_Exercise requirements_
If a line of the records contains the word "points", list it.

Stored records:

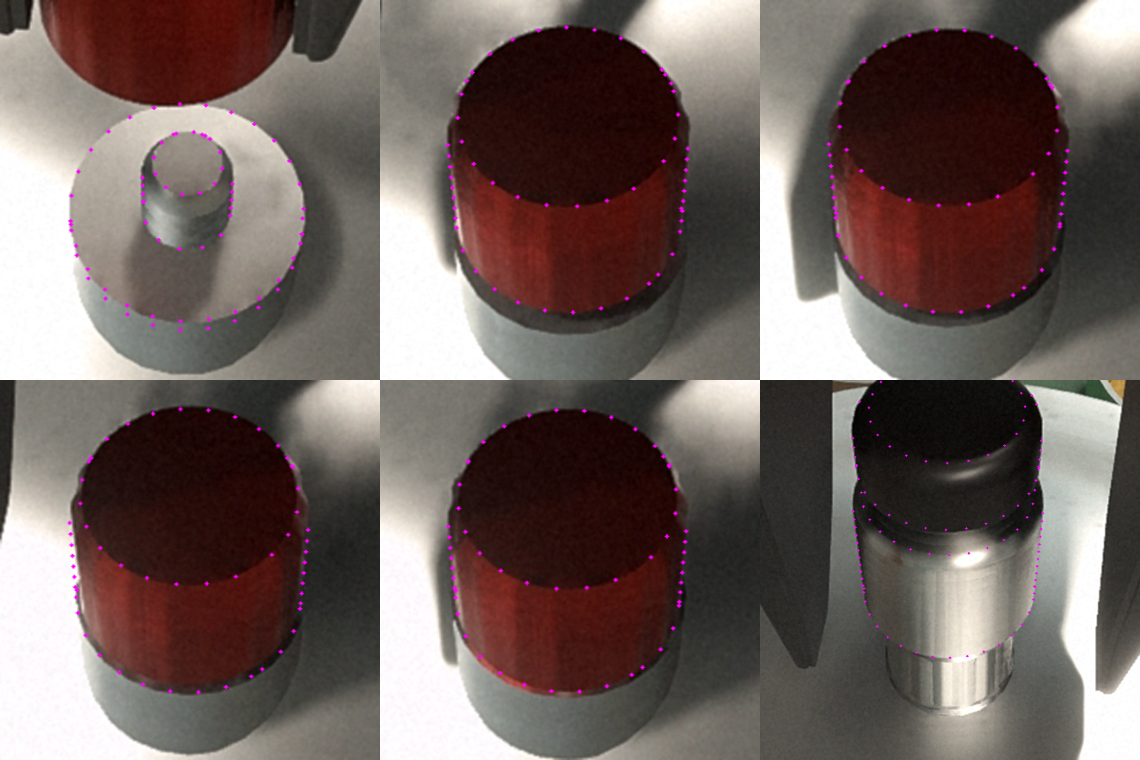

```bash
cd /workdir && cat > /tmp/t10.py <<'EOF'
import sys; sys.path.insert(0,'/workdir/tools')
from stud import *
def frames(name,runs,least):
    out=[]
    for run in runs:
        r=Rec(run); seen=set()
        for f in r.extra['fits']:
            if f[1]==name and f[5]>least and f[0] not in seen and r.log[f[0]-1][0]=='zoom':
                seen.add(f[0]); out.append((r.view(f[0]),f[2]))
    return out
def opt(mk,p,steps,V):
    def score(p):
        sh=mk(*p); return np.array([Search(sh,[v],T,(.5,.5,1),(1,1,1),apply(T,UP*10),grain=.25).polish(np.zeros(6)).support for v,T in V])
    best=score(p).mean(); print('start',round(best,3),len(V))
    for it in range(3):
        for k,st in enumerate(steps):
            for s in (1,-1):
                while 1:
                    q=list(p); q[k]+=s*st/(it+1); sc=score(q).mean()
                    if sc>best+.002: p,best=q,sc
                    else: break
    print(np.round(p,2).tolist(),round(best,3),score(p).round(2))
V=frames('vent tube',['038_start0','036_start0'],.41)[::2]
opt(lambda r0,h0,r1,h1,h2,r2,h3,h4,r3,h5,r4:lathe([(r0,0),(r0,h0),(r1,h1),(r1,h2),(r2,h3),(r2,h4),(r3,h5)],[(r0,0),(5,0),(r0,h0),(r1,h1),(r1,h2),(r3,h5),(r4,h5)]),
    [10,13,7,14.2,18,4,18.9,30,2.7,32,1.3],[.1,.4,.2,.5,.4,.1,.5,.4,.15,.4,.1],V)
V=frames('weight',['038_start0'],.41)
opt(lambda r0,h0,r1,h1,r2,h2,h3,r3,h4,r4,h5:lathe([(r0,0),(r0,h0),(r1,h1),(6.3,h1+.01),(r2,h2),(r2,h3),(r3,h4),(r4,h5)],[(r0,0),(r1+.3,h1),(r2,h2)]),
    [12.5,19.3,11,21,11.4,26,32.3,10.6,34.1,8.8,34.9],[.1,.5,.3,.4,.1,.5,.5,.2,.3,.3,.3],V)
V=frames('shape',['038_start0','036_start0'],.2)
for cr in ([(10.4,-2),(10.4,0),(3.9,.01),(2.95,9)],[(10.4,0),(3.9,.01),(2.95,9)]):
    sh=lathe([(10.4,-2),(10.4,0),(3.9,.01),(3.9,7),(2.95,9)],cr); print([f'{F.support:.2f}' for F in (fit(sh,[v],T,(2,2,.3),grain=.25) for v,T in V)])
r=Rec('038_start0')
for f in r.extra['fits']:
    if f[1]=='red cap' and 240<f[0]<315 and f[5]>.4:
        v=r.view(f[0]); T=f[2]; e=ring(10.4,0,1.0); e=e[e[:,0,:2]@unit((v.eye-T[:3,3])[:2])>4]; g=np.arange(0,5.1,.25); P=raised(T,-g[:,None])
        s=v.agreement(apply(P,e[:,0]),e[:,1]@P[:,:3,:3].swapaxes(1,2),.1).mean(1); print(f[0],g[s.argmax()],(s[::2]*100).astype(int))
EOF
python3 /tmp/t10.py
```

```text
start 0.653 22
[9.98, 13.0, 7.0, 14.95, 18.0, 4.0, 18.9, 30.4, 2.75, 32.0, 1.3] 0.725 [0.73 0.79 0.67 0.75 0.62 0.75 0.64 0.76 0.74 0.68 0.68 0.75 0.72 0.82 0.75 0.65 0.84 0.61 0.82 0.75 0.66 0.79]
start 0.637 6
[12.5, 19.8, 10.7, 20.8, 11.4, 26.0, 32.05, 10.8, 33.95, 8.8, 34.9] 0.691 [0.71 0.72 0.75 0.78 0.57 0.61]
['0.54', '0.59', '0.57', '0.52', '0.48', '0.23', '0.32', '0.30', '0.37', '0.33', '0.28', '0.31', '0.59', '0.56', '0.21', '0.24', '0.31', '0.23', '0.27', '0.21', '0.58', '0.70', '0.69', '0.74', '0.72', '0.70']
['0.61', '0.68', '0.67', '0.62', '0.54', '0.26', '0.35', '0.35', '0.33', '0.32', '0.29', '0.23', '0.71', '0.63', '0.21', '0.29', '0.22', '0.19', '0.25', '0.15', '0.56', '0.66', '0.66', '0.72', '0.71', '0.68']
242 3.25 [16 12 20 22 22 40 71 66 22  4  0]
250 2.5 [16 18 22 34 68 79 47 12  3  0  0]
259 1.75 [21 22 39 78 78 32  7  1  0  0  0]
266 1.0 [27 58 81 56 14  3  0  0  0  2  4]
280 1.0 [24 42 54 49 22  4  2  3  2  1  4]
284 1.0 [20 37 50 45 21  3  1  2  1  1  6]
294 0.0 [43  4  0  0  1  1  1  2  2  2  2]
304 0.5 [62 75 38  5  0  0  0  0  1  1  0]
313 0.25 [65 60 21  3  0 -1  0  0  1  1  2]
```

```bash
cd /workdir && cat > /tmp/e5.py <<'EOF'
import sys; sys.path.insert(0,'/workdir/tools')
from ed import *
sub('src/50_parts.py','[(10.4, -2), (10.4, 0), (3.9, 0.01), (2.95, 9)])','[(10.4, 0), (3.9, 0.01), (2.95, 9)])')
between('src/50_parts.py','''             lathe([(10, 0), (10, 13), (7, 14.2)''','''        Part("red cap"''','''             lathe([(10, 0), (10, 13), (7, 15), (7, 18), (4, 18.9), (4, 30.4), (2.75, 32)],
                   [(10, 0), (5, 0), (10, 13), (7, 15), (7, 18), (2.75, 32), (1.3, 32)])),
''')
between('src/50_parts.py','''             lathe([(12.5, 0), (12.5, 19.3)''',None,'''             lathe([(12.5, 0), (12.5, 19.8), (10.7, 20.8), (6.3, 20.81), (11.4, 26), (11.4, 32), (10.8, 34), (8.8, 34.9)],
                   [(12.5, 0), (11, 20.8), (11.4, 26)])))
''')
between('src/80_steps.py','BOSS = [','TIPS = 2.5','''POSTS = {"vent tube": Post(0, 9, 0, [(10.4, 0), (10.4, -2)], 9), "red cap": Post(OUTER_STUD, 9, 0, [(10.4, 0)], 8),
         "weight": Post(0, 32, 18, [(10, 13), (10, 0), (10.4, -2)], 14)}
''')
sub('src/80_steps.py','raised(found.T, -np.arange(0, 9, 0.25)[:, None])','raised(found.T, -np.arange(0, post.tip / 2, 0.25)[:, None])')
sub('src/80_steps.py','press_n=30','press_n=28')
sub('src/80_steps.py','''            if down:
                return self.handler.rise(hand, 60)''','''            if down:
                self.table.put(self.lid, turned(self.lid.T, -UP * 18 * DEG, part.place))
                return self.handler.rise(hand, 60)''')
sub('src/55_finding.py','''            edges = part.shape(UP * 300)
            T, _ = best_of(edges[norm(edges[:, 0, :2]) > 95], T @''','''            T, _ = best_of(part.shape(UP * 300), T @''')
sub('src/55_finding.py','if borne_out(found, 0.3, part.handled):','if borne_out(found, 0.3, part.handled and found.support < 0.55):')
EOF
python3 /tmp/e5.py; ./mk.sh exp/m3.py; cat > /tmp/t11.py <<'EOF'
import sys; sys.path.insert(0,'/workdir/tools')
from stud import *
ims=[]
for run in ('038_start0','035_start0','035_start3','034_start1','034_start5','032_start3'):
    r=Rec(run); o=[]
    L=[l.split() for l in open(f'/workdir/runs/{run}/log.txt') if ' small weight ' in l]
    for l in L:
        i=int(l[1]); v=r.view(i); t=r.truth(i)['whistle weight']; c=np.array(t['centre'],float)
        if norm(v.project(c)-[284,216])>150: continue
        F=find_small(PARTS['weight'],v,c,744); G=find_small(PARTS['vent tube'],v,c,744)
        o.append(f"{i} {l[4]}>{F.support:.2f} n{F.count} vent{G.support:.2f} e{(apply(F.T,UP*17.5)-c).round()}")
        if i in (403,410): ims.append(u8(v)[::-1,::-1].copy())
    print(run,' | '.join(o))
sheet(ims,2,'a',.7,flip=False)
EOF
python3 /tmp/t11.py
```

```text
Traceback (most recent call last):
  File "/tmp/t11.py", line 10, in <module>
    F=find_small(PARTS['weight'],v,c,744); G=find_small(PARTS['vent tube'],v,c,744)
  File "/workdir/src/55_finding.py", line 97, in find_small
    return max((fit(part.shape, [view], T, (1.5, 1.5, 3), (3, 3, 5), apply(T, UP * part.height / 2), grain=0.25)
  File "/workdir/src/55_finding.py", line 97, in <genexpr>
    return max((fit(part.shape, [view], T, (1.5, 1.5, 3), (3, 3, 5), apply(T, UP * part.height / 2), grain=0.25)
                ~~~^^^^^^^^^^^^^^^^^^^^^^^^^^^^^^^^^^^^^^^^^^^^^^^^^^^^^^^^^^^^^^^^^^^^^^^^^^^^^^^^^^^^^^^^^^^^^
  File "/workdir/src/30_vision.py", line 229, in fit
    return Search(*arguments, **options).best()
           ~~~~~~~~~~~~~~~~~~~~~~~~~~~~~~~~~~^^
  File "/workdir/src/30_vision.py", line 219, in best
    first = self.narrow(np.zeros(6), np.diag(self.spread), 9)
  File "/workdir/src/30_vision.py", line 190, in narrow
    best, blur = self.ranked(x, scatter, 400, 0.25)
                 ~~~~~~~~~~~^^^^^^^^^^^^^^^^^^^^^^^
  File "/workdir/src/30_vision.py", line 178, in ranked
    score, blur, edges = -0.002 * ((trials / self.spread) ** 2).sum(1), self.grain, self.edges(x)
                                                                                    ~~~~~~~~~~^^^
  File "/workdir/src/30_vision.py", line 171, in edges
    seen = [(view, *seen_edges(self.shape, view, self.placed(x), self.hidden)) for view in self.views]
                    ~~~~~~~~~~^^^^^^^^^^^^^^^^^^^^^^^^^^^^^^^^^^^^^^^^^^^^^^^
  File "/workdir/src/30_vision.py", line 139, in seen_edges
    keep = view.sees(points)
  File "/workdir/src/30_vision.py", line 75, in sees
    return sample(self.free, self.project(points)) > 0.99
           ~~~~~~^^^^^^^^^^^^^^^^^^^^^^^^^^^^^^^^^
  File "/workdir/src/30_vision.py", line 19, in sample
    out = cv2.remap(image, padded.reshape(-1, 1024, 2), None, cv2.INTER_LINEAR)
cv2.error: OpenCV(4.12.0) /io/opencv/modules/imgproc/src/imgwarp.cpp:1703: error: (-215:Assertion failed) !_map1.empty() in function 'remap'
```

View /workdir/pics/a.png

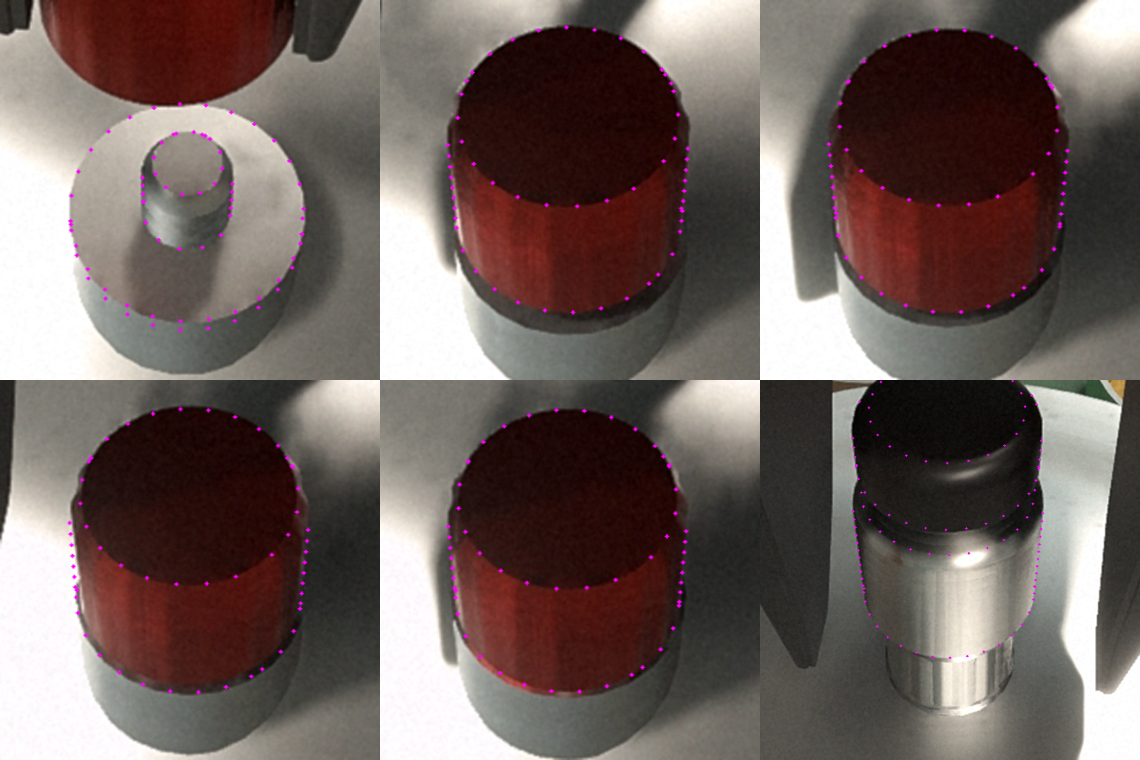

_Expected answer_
    keep = view.sees(points)
    return sample(self.free, self.project(points)) > 0.99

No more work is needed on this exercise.